Ignacio Camacho-ABC

  • Al nacionalismo catalán nadie le ha dicho nunca que no a nada. Ha conseguido crearle a España un complejo de madrastra

Existen tres interpretaciones sobre la deflación de esas Diadas que hace unos años canalizaron y prepararon el clima de la insurrección separatista catalana. Una es que el soberanismo deflactó a partir de la respuesta política y penal del Estado que arrastró al ‘procés’ al fracaso. Otra sostiene que la amnistía, los indultos y las reformas legislativas con que Sánchez obsequió a los sublevados los han devuelto a un cauce pacífico y a un papel institucional secundario. Y la tercera defiende que el independentismo no necesita agitación porque sus pactos con Sánchez y con Illa les proporcionan una influencia decisiva para ir alcanzando sus objetivos a través de contrapartidas continuas. En las tres hay algo de verdadero pero la conclusión es que, aunque otra revuelta como la de 2017 resulta inviable en este momento, el sanchismo ha creado las condiciones de impunidad para repetirla sin riesgo de acabar ante el Supremo, y por su parte los secesionistas han optado por un método más lento: aprovechar su influencia en el Gobierno para sacar a España de Cataluña en vez de irse ellos.

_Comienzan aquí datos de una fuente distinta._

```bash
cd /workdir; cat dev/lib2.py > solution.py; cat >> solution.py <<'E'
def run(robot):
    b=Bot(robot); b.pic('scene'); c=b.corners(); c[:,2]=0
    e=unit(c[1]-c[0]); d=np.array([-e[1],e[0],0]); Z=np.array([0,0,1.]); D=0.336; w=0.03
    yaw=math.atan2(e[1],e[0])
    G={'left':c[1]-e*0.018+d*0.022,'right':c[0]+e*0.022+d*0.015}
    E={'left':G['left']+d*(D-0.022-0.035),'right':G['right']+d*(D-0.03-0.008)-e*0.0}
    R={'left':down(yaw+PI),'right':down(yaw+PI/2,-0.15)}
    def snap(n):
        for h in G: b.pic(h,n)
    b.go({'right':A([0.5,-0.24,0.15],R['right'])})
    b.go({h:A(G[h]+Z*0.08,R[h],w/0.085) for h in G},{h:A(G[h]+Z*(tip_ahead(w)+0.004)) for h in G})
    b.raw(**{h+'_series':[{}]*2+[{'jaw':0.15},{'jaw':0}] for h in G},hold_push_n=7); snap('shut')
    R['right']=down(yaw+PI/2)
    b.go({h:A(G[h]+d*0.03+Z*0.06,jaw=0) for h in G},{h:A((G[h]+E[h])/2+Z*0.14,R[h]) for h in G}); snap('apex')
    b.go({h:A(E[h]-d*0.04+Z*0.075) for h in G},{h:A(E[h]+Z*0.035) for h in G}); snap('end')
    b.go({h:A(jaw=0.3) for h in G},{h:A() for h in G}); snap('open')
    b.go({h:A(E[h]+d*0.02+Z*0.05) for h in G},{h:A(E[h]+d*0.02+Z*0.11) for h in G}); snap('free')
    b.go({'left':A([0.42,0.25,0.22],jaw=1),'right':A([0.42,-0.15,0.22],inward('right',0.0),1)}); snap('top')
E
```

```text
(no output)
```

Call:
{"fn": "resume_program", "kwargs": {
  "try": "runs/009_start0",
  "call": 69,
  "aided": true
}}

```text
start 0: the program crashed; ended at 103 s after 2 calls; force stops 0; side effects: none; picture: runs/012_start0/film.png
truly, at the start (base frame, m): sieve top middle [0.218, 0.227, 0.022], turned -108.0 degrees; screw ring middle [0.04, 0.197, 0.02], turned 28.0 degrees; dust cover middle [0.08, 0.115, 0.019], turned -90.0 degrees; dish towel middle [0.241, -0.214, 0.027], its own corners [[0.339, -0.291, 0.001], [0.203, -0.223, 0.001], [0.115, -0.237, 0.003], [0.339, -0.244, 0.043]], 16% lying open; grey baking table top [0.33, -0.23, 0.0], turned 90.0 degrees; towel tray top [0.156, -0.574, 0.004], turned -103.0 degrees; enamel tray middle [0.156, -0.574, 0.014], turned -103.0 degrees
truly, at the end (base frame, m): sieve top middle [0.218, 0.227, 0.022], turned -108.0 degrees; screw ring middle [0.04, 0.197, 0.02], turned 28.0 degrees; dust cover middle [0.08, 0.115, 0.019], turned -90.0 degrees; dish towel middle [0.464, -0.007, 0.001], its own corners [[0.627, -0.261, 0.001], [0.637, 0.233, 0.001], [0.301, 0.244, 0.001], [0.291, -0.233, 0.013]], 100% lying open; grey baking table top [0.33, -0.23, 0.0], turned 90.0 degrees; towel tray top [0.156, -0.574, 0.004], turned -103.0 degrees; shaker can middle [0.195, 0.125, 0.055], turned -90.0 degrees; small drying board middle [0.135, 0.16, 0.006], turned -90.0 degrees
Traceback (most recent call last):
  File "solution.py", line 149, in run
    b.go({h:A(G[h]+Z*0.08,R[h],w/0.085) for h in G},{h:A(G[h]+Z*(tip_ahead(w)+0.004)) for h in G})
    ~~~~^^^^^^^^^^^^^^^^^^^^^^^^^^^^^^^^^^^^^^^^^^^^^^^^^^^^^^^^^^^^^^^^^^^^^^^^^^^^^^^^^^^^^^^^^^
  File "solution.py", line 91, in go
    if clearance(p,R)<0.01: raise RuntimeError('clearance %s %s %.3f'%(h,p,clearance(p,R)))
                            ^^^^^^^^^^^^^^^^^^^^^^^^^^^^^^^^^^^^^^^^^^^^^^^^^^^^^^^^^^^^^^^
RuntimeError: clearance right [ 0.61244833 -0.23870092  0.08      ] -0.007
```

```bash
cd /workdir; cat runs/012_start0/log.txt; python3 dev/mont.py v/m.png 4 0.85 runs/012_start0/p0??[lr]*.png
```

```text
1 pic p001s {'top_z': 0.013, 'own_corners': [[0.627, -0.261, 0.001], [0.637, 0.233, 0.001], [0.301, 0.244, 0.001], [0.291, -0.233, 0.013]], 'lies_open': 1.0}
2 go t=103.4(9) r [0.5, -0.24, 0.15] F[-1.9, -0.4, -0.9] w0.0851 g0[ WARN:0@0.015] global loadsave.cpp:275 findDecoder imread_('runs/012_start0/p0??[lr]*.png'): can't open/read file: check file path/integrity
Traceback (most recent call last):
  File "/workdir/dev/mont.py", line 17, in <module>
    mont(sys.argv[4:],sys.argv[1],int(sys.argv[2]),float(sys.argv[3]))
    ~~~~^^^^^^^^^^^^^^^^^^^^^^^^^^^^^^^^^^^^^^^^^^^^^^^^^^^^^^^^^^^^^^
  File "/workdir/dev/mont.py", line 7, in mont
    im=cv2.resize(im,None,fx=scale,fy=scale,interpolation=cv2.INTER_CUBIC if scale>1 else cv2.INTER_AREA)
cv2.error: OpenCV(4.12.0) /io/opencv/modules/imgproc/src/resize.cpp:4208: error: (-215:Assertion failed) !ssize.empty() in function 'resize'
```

Ésta era la paulatina hoja de ruta en la que Pujol trazó su estrategia. Crear estructuras de Estado para funcionar de facto como una nación plena hasta que madurase la breva. Y así ha ido ocurriendo desde principios de la década de los ochenta; gobernara quien gobernarse, izquierdas o derechas, el nacionalismo ha ido arrancando privilegios, poderes y competencias a través de una reclamación identitaria consistente y perpetua. Hoy, además de los servicios públicos que administran en régimen semifederal todas las comunidades del sistema, la Generalitat tiene policía propia, leyes lingüísticas excluyentes y embajadas externas, y está a punto de obtener la creación de un cuerpo de Hacienda que le permita lograr la soberanía financiera. Le falta un poder judicial, la caja de las pensiones y el control de la política energética –y van a ser las siguientes metas– para quedarse a un palmo de la independencia.

En pleno motín sedicioso, el filósofo Javier Gomá escribió que el origen del problema era la ausencia de una pedagogía de la frustración: a los nacionalistas nadie les ha dicho nunca que no a nada y se han malacostumbrado a salirse con la suya en cualquier circunstancia. El Estado siempre acaba cediendo a las buenas o a las malas, y en la única oportunidad que tuvo de plantarse, la del 155, le faltó determinación y le sobró desconfianza para implantar su autoridad con razones más que justificadas. Esa conciencia remordida da alas a la mitología del destino manifiesto incluso entre unas élites que consideran a España como una especie de madrastra acomplejada, y que ahora ven en la debilidad de Sánchez otra oportunidad de sacar nuevas ventajas. Hay un espejismo en este relativo ensordecimiento de la matraca: el ‘procés’ sólo está en modo de recuperación y pausa.